That's all Kerensa remembers of the story. I don't know how much of it is true, but it is a pretty grandiose story.

For part of our dinner we ordered a fish which they bring with the head still attached in Chinese restaurants. Kerensa asked if my family ate the head, and I said that I remembered as a kid being told that the eyes have lots of nutrients and would make me smart. Neither she nor I had eaten this in our memories, so we decided in honor of our Chinese blood we should continue that tradition. It was pretty good, and the eye was remarkably crunchy and fairly dry.

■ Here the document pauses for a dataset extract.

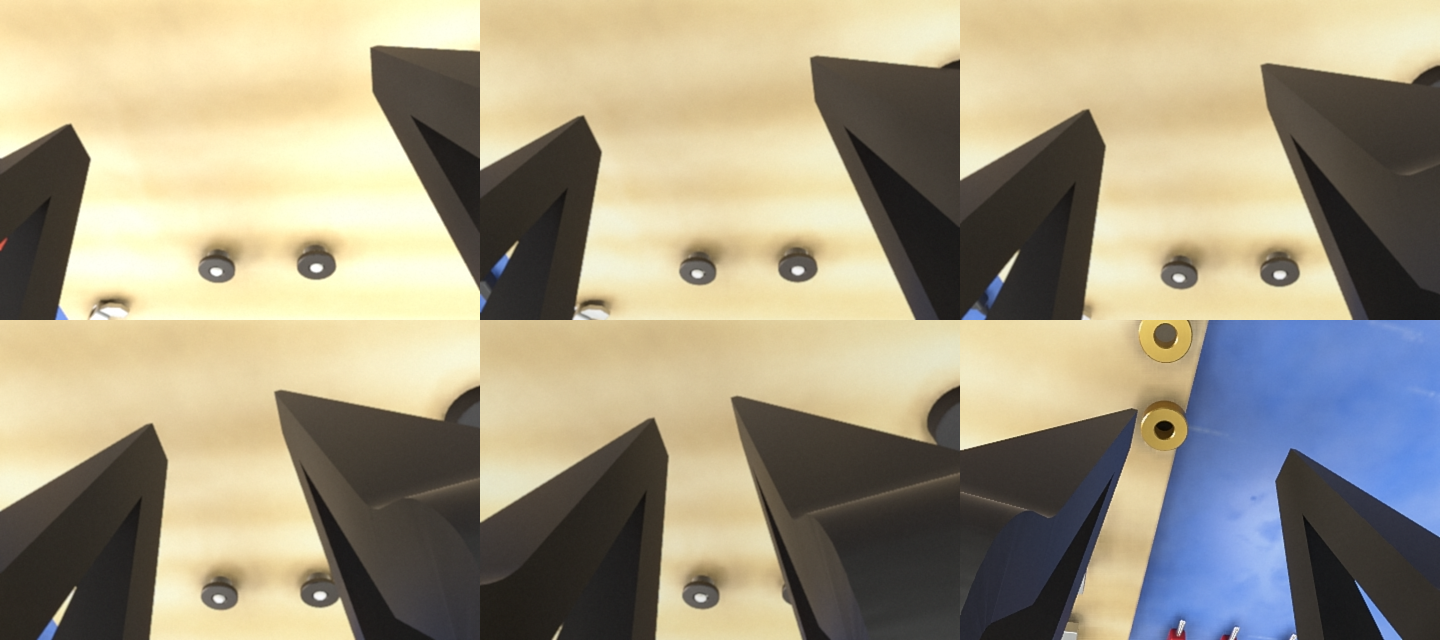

I liked Melbourne, it was a decent city, but to be honest there was nothing about it that really stood out and made it unique. Brunswick Street was cool, and it reminded me a lot of Hawthorn Street in Portland, OR. The Victoria Markets were fun, basically an outdoor market with a variety of clothes and food for sale, and it was a lot like the Waterlooplein in Amsterdam. Chinatown was, you know, Chinatown, like the one in Boston but without the seedy underbelly feeling. Are you sensing a trend? I think I'm just burnt out on cities. There was one cool thing that stood out, though, and that was this kid who busks outside the Flinders Street Station. He looks like he's about 13, and he strums random chords on his guitar while screaming really inflamatory things about John Howard and the government in general. I really enjoyed seeing that.